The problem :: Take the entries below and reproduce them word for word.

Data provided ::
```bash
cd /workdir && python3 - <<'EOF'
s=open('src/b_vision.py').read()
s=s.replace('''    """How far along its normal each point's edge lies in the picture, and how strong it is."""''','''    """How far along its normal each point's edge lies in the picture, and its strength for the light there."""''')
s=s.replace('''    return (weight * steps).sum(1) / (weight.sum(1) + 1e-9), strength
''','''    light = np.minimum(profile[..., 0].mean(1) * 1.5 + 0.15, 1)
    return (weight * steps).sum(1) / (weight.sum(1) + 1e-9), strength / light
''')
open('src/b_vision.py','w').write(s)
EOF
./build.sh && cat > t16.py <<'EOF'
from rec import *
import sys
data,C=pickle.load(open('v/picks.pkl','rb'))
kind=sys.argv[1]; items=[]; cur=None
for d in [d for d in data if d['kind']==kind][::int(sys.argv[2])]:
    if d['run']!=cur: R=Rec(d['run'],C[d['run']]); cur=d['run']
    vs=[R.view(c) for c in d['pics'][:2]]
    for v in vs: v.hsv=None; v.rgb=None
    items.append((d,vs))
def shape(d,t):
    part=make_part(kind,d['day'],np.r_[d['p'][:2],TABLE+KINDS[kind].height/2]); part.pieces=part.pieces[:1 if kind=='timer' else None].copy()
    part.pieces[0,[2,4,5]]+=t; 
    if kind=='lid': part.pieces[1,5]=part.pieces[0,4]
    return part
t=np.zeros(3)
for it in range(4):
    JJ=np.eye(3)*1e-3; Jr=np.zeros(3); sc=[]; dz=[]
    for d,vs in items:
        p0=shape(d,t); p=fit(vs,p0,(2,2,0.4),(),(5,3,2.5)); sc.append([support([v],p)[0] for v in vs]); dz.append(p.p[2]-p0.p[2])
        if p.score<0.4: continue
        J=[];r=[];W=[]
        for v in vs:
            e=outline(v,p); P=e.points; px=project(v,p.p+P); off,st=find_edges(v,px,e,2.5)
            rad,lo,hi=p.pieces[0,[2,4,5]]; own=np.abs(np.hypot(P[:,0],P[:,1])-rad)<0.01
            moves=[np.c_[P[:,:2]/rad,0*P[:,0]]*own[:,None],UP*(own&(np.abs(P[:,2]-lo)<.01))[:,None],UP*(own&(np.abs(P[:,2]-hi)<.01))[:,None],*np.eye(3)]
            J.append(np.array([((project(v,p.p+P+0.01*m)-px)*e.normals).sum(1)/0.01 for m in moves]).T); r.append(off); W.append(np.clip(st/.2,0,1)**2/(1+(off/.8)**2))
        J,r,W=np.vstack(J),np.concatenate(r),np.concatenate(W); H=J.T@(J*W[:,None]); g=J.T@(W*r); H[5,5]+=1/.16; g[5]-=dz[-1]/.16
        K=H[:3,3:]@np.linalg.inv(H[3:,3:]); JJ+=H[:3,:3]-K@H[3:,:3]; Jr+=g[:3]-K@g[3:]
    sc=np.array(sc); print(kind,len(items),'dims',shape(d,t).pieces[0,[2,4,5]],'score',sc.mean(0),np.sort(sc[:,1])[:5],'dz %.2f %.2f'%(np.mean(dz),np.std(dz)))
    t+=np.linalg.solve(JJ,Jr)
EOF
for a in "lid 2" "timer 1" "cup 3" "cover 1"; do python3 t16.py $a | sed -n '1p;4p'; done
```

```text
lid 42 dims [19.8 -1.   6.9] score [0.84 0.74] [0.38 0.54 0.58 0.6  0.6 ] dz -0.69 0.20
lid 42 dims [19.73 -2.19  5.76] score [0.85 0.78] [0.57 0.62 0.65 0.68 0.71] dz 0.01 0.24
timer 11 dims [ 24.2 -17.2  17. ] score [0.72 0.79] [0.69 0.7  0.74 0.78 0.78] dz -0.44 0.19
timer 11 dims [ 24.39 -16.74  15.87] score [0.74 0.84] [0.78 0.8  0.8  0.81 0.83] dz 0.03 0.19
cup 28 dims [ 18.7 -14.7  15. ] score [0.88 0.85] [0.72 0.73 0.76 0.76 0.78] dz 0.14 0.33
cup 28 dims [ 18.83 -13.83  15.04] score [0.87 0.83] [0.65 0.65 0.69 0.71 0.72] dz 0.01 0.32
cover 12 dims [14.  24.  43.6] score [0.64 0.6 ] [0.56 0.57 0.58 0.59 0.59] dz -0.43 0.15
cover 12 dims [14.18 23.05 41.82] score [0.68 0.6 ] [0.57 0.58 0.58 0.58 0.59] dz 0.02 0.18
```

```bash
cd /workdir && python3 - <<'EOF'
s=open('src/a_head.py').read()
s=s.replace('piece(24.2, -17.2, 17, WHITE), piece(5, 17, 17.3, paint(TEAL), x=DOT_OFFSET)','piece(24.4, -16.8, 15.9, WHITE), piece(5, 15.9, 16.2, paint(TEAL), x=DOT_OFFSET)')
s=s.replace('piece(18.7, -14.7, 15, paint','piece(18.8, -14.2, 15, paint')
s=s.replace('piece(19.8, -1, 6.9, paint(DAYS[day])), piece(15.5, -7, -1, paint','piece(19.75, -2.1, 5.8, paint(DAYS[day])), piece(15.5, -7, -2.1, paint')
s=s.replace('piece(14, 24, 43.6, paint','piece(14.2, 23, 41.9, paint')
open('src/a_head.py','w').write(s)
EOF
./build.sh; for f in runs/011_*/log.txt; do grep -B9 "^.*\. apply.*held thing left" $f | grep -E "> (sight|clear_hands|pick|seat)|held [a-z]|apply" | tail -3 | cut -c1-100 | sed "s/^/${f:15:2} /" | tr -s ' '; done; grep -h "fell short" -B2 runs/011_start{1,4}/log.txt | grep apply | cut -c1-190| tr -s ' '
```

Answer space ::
```bash
cd /workdir && python3 - <<'EOF'
s=open('src/b_vision.py').read()
s=s.replace('''    """How far along its normal each point's edge lies in the picture, and how strong it is."""''','''    """How far along its normal each point's edge lies in the picture, and its strength for the light there."""''')
s=s.replace('''    return (weight * steps).sum(1) / (weight.sum(1) + 1e-9), strength
''','''    light = np.minimum(profile[..., 0].mean(1) * 1.5 + 0.15, 1)
    return (weight * steps).sum(1) / (weight.sum(1) + 1e-9), strength / light
''')
open('src/b_vision.py','w').write(s)
EOF
./build.sh && cat > t16.py <<'EOF'
from rec import *
import sys
data,C=pickle.load(open('v/picks.pkl','rb'))
kind=sys.argv[1]; items=[]; cur=None
for d in [d for d in data if d['kind']==kind][::int(sys.argv[2])]:
    if d['run']!=cur: R=Rec(d['run'],C[d['run']]); cur=d['run']
    vs=[R.view(c) for c in d['pics'][:2]]
    for v in vs: v.hsv=None; v.rgb=None
    items.append((d,vs))
def shape(d,t):
    part=make_part(kind,d['day'],np.r_[d['p'][:2],TABLE+KINDS[kind].height/2]); part.pieces=part.pieces[:1 if kind=='timer' else None].copy()
    part.pieces[0,[2,4,5]]+=t; 
    if kind=='lid': part.pieces[1,5]=part.pieces[0,4]
    return part
t=np.zeros(3)
for it in range(4):
    JJ=np.eye(3)*1e-3; Jr=np.zeros(3); sc=[]; dz=[]
    for d,vs in items:
        p0=shape(d,t); p=fit(vs,p0,(2,2,0.4),(),(5,3,2.5)); sc.append([support([v],p)[0] for v in vs]); dz.append(p.p[2]-p0.p[2])
        if p.score<0.4: continue
        J=[];r=[];W=[]
        for v in vs:
            e=outline(v,p); P=e.points; px=project(v,p.p+P); off,st=find_edges(v,px,e,2.5)
            rad,lo,hi=p.pieces[0,[2,4,5]]; own=np.abs(np.hypot(P[:,0],P[:,1])-rad)<0.01
            moves=[np.c_[P[:,:2]/rad,0*P[:,0]]*own[:,None],UP*(own&(np.abs(P[:,2]-lo)<.01))[:,None],UP*(own&(np.abs(P[:,2]-hi)<.01))[:,None],*np.eye(3)]
            J.append(np.array([((project(v,p.p+P+0.01*m)-px)*e.normals).sum(1)/0.01 for m in moves]).T); r.append(off); W.append(np.clip(st/.2,0,1)**2/(1+(off/.8)**2))
        J,r,W=np.vstack(J),np.concatenate(r),np.concatenate(W); H=J.T@(J*W[:,None]); g=J.T@(W*r); H[5,5]+=1/.16; g[5]-=dz[-1]/.16
        K=H[:3,3:]@np.linalg.inv(H[3:,3:]); JJ+=H[:3,:3]-K@H[3:,:3]; Jr+=g[:3]-K@g[3:]
    sc=np.array(sc); print(kind,len(items),'dims',shape(d,t).pieces[0,[2,4,5]],'score',sc.mean(0),np.sort(sc[:,1])[:5],'dz %.2f %.2f'%(np.mean(dz),np.std(dz)))
    t+=np.linalg.solve(JJ,Jr)
EOF
for a in "lid 2" "timer 1" "cup 3" "cover 1"; do python3 t16.py $a | sed -n '1p;4p'; done
```

```text
lid 42 dims [19.8 -1.   6.9] score [0.84 0.74] [0.38 0.54 0.58 0.6  0.6 ] dz -0.69 0.20
lid 42 dims [19.73 -2.19  5.76] score [0.85 0.78] [0.57 0.62 0.65 0.68 0.71] dz 0.01 0.24
timer 11 dims [ 24.2 -17.2  17. ] score [0.72 0.79] [0.69 0.7  0.74 0.78 0.78] dz -0.44 0.19
timer 11 dims [ 24.39 -16.74  15.87] score [0.74 0.84] [0.78 0.8  0.8  0.81 0.83] dz 0.03 0.19
cup 28 dims [ 18.7 -14.7  15. ] score [0.88 0.85] [0.72 0.73 0.76 0.76 0.78] dz 0.14 0.33
cup 28 dims [ 18.83 -13.83  15.04] score [0.87 0.83] [0.65 0.65 0.69 0.71 0.72] dz 0.01 0.32
cover 12 dims [14.  24.  43.6] score [0.64 0.6 ] [0.56 0.57 0.58 0.59 0.59] dz -0.43 0.15
cover 12 dims [14.18 23.05 41.82] score [0.68 0.6 ] [0.57 0.58 0.58 0.58 0.59] dz 0.02 0.18
```

```bash
cd /workdir && python3 - <<'EOF'
s=open('src/a_head.py').read()
s=s.replace('piece(24.2, -17.2, 17, WHITE), piece(5, 17, 17.3, paint(TEAL), x=DOT_OFFSET)','piece(24.4, -16.8, 15.9, WHITE), piece(5, 15.9, 16.2, paint(TEAL), x=DOT_OFFSET)')
s=s.replace('piece(18.7, -14.7, 15, paint','piece(18.8, -14.2, 15, paint')
s=s.replace('piece(19.8, -1, 6.9, paint(DAYS[day])), piece(15.5, -7, -1, paint','piece(19.75, -2.1, 5.8, paint(DAYS[day])), piece(15.5, -7, -2.1, paint')
s=s.replace('piece(14, 24, 43.6, paint','piece(14.2, 23, 41.9, paint')
open('src/a_head.py','w').write(s)
EOF
./build.sh; for f in runs/011_*/log.txt; do grep -B9 "^.*\. apply.*held thing left" $f | grep -E "> (sight|clear_hands|pick|seat)|held [a-z]|apply" | tail -3 | cut -c1-100 | sed "s/^/${f:15:2} /" | tr -s ' '; done; grep -h "fell short" -B2 runs/011_start{1,4}/log.txt | grep apply | cut -c1-190| tr -s ' '
```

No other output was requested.